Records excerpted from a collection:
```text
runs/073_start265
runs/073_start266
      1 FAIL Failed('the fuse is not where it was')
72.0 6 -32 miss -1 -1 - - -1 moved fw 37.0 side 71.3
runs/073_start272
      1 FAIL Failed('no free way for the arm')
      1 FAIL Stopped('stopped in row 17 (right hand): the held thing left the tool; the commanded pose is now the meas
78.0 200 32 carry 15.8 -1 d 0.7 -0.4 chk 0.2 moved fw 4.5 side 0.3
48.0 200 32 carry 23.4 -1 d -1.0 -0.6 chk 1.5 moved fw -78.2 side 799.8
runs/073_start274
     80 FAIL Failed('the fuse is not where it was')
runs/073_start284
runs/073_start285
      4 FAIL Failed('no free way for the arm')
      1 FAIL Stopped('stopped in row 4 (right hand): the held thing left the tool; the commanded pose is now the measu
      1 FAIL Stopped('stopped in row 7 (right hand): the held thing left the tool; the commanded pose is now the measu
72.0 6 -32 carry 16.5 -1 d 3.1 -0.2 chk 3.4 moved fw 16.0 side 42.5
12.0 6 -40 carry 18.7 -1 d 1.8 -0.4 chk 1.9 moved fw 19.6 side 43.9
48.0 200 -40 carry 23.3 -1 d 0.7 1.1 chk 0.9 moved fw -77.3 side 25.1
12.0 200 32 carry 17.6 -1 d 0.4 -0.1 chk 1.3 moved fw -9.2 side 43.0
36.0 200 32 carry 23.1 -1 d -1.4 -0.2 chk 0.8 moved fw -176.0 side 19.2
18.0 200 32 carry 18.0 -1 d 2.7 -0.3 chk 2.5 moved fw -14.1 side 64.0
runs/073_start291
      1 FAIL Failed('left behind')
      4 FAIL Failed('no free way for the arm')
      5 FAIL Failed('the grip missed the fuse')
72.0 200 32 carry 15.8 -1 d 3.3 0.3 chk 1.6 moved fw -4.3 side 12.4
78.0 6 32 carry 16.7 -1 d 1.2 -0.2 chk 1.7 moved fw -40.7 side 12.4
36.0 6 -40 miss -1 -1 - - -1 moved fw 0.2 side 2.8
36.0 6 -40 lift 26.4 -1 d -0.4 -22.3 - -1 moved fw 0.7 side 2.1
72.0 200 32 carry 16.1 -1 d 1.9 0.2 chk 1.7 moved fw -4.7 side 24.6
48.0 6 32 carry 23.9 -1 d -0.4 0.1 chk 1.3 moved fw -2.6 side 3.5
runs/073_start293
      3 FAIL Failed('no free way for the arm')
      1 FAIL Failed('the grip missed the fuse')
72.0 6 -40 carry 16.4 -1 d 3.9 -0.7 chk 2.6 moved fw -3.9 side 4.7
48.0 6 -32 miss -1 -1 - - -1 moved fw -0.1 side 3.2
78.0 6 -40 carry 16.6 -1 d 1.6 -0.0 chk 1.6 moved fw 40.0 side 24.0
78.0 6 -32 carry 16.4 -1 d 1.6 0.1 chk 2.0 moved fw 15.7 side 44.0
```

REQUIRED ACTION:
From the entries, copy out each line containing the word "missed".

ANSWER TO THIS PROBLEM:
      5 FAIL Failed('the grip missed the fuse')
      1 FAIL Failed('the grip missed the fuse')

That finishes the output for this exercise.